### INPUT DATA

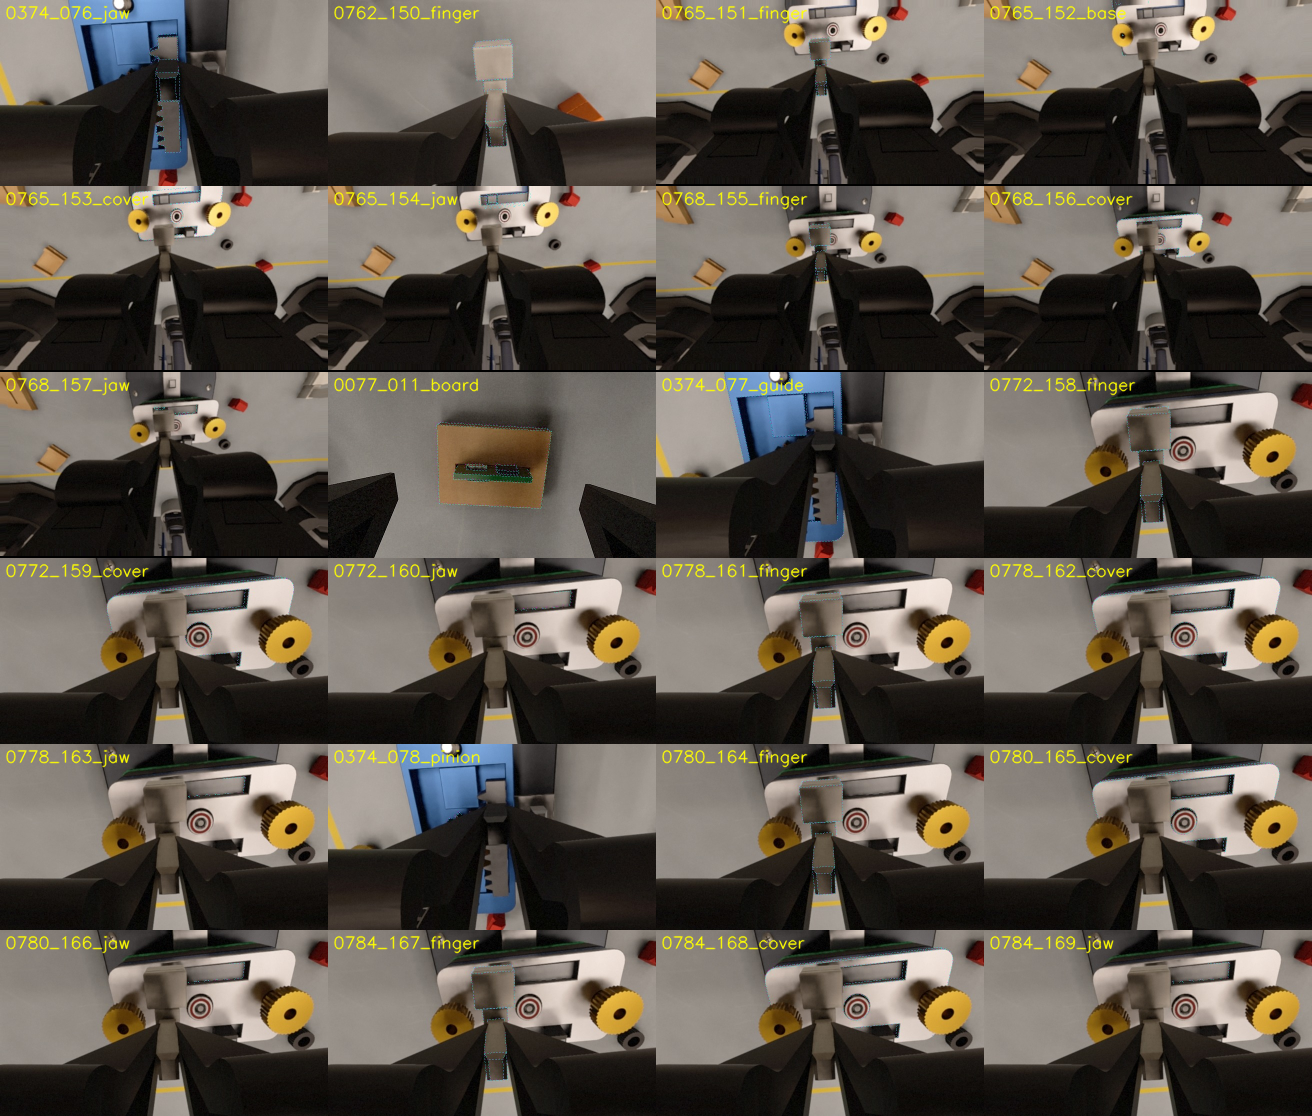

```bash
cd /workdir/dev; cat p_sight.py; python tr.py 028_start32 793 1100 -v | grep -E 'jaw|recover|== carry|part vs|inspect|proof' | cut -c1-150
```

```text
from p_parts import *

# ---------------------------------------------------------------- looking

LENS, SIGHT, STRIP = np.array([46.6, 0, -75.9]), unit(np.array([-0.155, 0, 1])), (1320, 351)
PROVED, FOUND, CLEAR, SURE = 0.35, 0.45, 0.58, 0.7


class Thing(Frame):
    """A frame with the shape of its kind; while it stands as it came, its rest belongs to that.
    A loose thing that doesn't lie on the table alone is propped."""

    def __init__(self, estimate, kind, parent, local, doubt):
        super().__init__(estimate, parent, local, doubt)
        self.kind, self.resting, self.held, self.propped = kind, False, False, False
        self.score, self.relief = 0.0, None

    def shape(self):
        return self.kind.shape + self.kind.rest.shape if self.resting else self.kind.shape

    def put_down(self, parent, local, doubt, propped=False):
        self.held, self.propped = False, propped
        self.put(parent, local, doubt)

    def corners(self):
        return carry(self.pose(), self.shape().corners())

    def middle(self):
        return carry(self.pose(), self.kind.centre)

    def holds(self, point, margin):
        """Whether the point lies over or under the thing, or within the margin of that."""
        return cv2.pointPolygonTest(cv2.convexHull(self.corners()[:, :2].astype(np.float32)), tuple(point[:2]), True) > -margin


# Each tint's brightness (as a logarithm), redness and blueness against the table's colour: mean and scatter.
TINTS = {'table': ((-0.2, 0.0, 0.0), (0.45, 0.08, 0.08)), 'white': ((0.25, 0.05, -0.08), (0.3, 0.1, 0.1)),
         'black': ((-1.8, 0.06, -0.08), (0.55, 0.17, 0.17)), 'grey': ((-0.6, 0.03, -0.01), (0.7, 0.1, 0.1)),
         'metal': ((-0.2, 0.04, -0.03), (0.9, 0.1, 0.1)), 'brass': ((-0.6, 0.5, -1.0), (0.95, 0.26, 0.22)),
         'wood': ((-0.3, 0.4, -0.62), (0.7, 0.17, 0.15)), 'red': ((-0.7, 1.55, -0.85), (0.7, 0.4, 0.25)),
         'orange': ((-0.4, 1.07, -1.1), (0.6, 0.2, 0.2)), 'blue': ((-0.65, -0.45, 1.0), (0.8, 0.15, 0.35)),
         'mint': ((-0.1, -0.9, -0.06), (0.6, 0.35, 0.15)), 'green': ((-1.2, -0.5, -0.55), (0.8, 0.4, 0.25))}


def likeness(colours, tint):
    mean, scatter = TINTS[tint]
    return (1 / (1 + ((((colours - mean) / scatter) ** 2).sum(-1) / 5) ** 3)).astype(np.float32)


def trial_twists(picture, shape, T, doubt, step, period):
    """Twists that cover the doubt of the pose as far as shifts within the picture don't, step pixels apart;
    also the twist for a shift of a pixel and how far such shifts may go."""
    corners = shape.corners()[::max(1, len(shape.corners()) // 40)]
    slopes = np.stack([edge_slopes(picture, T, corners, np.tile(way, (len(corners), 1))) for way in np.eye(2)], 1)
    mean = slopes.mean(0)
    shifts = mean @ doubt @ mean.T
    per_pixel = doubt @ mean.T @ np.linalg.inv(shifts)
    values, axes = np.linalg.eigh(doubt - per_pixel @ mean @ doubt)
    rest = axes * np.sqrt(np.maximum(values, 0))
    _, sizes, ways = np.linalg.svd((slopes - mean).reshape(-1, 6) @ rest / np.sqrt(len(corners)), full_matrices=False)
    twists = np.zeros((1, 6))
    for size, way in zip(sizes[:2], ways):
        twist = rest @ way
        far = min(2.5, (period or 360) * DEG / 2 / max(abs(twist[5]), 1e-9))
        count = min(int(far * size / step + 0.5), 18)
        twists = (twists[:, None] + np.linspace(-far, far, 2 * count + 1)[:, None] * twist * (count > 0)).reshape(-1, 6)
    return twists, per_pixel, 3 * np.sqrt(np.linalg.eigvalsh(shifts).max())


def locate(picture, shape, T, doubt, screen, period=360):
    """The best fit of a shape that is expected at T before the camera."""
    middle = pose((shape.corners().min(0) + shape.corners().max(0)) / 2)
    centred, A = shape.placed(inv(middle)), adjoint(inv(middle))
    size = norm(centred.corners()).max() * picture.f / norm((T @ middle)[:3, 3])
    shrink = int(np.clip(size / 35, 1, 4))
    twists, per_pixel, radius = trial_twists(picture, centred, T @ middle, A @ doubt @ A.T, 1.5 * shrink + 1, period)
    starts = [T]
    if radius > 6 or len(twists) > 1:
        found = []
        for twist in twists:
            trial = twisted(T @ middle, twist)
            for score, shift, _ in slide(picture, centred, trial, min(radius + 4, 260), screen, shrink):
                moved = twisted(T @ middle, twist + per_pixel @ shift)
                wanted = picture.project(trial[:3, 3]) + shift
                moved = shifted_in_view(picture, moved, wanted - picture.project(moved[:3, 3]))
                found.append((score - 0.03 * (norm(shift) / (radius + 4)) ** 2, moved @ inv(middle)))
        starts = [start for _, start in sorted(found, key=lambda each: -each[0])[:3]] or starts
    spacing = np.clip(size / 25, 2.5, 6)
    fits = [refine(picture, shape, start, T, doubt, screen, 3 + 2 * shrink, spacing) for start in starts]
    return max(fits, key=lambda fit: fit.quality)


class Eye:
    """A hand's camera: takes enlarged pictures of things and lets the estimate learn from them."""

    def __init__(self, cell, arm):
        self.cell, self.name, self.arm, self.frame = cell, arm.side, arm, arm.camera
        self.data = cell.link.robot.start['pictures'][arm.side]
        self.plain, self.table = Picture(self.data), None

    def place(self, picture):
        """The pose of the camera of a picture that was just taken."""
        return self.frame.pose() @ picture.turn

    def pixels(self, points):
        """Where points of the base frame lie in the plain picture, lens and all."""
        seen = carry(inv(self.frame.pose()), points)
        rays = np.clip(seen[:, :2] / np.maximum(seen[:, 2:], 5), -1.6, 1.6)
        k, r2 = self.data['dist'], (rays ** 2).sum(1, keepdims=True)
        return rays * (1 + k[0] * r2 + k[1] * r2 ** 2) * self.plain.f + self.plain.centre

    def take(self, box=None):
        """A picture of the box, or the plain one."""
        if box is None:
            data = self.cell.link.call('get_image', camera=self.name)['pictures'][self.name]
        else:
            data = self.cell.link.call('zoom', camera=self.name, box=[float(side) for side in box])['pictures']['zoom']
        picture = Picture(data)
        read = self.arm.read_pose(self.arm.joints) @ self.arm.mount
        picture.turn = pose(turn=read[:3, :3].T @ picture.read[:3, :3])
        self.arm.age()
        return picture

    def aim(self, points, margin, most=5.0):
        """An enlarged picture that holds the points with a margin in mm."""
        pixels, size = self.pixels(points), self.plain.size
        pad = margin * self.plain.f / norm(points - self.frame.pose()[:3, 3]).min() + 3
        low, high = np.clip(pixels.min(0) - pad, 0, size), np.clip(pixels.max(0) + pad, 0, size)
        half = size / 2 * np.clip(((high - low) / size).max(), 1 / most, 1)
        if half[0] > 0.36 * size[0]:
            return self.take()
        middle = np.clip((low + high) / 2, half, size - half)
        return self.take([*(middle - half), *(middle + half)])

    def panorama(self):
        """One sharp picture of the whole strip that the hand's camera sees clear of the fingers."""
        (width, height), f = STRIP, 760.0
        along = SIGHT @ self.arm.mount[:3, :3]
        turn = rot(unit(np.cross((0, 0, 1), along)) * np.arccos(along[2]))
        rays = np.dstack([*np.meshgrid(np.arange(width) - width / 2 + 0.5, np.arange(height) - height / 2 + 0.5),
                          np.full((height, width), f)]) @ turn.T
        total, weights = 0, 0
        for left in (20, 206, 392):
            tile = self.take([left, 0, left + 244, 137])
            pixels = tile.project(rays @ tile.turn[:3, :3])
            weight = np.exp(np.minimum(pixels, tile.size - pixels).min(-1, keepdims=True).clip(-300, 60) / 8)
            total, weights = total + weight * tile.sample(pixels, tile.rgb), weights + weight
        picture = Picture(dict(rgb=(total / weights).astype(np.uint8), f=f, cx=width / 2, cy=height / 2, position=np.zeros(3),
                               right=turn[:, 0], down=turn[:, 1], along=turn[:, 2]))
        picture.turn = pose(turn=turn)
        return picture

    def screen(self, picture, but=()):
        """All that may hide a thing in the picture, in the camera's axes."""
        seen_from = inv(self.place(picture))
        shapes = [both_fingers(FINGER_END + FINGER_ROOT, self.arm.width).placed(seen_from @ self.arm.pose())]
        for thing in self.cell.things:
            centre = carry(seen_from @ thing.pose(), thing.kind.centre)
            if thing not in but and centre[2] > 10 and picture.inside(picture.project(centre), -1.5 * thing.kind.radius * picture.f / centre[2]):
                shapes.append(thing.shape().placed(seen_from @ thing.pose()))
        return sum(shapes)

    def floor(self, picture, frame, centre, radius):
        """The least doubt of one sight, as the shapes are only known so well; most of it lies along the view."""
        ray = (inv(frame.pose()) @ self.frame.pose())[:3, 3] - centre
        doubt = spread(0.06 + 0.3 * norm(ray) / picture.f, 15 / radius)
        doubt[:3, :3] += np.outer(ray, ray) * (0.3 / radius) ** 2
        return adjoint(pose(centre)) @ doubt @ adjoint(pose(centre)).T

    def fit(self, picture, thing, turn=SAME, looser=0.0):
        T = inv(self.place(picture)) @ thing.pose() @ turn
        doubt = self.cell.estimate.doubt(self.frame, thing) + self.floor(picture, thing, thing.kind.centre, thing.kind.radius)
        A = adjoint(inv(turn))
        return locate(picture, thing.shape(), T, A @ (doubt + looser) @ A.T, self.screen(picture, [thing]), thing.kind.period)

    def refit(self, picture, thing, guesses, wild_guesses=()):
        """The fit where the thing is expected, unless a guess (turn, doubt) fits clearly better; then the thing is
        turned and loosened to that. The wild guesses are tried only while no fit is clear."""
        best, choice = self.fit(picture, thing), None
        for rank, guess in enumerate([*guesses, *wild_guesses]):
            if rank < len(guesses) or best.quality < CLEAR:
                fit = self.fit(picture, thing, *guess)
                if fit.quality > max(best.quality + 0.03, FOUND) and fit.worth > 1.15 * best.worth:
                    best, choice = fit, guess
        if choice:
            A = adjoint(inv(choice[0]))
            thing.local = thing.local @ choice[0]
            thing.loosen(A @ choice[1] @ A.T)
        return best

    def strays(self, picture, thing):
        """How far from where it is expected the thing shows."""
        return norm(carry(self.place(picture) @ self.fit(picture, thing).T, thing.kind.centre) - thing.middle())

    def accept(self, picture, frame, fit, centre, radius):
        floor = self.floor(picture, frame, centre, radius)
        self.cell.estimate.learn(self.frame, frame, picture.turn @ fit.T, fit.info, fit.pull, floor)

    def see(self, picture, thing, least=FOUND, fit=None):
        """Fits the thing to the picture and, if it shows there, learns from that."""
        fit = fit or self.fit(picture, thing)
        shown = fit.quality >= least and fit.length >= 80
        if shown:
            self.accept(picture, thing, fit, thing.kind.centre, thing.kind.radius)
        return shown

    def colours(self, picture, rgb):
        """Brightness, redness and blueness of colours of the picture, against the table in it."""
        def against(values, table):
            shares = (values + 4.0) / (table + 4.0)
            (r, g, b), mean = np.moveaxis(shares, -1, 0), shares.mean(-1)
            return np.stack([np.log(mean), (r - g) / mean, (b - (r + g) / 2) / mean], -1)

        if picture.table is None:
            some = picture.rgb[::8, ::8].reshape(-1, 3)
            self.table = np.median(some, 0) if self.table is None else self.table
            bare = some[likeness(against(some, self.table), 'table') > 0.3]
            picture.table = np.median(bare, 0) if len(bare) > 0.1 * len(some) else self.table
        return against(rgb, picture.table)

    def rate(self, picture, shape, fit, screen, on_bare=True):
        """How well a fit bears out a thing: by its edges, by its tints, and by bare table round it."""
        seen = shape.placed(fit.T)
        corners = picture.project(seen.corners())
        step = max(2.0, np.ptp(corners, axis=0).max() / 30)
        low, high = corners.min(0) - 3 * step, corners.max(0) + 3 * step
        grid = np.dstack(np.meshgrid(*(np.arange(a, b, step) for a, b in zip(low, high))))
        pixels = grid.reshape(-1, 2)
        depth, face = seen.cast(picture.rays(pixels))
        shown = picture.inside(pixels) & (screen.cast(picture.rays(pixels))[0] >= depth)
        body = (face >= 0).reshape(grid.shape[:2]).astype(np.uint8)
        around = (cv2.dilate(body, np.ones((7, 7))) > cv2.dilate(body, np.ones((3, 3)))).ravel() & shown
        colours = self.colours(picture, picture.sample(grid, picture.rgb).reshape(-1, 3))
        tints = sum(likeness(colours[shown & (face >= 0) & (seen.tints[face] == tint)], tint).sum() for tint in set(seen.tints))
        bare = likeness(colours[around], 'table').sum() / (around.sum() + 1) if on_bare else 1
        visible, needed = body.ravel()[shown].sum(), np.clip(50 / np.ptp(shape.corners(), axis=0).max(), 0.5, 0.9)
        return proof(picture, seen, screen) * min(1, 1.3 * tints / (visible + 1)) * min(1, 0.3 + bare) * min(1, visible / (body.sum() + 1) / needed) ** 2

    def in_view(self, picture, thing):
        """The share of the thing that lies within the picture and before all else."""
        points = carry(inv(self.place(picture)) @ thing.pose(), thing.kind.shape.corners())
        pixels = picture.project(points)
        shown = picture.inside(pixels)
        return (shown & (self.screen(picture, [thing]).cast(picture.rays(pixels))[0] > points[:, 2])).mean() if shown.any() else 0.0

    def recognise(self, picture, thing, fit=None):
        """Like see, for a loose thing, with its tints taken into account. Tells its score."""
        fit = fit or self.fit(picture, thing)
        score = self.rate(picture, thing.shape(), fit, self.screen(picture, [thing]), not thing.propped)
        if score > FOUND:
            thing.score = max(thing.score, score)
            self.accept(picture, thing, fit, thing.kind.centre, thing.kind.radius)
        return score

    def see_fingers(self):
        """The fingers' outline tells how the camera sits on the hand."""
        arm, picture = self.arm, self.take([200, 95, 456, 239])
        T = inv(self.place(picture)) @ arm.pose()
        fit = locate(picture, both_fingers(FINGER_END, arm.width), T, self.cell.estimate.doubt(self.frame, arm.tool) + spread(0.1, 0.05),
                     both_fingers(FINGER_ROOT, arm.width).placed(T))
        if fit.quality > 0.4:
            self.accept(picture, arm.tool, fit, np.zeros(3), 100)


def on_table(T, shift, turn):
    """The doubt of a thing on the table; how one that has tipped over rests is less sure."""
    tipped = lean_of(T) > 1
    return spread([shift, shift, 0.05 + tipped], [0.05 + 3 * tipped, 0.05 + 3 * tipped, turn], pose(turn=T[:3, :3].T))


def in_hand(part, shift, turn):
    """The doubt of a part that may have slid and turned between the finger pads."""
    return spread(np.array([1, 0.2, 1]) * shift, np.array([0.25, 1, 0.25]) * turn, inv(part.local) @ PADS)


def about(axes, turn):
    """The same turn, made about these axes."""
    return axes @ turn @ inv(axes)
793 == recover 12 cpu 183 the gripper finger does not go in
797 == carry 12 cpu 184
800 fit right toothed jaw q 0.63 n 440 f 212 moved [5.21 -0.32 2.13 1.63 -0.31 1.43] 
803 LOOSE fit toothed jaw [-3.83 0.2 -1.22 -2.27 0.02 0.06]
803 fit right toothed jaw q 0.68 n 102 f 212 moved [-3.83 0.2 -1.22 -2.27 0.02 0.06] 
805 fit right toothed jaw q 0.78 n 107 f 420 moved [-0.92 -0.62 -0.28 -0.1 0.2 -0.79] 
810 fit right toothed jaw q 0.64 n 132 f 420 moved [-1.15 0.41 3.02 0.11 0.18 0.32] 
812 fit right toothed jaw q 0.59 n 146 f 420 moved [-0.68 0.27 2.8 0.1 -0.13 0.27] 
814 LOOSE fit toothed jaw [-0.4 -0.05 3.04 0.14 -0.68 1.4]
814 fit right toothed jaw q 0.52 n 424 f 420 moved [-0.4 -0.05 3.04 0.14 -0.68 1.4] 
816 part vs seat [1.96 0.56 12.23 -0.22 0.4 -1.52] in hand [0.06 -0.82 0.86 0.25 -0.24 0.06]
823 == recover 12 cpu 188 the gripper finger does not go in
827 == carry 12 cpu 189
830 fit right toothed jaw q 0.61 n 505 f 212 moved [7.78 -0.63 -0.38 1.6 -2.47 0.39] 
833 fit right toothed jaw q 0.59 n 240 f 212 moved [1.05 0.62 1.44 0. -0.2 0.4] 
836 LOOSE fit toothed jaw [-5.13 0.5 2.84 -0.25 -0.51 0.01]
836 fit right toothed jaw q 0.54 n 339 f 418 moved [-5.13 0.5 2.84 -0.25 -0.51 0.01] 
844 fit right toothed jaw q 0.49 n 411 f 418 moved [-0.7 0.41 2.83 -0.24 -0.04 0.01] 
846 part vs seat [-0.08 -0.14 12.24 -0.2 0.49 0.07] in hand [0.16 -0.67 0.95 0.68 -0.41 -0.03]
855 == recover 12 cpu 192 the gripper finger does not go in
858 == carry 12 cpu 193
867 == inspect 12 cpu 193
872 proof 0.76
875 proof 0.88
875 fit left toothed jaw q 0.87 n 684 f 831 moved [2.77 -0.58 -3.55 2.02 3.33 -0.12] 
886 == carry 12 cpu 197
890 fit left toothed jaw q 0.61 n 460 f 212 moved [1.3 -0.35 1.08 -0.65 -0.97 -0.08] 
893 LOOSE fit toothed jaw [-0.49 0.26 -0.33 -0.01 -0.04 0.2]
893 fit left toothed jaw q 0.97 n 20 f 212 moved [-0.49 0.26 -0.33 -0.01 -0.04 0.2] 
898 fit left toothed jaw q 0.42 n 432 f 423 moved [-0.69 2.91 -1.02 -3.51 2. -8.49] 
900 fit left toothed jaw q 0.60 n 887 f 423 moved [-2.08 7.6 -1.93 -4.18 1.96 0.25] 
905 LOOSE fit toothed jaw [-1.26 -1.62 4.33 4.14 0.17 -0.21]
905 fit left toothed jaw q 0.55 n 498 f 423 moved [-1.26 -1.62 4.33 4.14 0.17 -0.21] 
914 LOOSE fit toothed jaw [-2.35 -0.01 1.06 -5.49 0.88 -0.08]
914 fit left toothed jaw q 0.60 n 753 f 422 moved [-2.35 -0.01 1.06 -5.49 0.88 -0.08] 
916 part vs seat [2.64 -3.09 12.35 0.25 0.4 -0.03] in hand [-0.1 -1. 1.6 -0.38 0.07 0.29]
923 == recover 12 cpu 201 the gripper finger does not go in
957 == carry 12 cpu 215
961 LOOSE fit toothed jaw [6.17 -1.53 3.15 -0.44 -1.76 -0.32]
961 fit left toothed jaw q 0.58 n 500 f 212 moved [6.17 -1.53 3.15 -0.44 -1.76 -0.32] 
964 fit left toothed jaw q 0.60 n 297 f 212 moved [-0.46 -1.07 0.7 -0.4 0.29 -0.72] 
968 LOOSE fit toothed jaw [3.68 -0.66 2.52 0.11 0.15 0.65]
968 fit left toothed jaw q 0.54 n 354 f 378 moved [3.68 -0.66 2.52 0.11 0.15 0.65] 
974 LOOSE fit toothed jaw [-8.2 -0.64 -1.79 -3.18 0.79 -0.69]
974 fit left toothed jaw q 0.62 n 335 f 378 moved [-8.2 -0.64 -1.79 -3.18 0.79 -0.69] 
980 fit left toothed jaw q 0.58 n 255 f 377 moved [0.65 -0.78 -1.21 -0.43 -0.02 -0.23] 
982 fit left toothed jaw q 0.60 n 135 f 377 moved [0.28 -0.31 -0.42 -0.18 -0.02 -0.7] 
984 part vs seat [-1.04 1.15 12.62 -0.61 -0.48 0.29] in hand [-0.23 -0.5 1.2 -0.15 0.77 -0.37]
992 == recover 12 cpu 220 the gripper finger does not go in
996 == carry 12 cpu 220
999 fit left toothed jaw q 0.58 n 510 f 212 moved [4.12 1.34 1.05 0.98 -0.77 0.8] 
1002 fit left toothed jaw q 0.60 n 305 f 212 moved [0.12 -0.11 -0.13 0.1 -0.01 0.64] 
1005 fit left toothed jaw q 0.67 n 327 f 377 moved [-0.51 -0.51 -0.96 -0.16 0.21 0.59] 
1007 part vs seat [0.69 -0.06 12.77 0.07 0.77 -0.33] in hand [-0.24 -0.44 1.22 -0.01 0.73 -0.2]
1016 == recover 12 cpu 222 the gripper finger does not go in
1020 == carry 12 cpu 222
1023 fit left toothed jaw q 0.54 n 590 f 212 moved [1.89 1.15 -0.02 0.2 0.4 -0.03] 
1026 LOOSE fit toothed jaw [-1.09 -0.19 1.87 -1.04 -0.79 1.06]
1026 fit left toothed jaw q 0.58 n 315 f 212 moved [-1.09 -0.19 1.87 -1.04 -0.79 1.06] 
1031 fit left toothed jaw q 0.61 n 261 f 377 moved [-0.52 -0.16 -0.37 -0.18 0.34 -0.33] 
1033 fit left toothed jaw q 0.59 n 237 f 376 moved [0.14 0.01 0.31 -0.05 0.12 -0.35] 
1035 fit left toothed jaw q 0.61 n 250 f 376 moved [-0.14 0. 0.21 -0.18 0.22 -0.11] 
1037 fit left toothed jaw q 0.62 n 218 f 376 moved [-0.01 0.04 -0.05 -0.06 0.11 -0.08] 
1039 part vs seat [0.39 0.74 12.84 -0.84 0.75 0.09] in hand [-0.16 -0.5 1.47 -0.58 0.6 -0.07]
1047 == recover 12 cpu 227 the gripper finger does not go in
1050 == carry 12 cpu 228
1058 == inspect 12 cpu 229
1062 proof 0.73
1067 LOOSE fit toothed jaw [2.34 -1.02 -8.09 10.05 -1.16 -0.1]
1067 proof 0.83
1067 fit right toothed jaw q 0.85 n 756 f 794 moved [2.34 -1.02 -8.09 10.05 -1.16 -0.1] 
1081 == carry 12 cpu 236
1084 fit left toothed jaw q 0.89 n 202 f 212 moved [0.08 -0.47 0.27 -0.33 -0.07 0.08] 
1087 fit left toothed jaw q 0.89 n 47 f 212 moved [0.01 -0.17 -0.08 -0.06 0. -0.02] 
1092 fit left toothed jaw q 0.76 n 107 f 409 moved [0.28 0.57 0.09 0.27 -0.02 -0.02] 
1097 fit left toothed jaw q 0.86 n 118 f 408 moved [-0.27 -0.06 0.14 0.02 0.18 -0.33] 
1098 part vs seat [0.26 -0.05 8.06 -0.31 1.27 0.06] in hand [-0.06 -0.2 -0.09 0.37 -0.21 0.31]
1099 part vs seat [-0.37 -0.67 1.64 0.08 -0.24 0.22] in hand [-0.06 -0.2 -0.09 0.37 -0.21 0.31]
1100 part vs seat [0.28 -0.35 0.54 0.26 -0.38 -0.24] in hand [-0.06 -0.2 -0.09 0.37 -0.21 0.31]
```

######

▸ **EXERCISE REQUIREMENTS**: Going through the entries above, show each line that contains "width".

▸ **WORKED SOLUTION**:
        (width, height), f = STRIP, 760.0
        rays = np.dstack([*np.meshgrid(np.arange(width) - width / 2 + 0.5, np.arange(height) - height / 2 + 0.5),
                          np.full((height, width), f)]) @ turn.T
        picture = Picture(dict(rgb=(total / weights).astype(np.uint8), f=f, cx=width / 2, cy=height / 2, position=np.zeros(3),
        shapes = [both_fingers(FINGER_END + FINGER_ROOT, self.arm.width).placed(seen_from @ self.arm.pose())]
        fit = locate(picture, both_fingers(FINGER_END, arm.width), T, self.cell.estimate.doubt(self.frame, arm.tool) + spread(0.1, 0.05),
                     both_fingers(FINGER_ROOT, arm.width).placed(T))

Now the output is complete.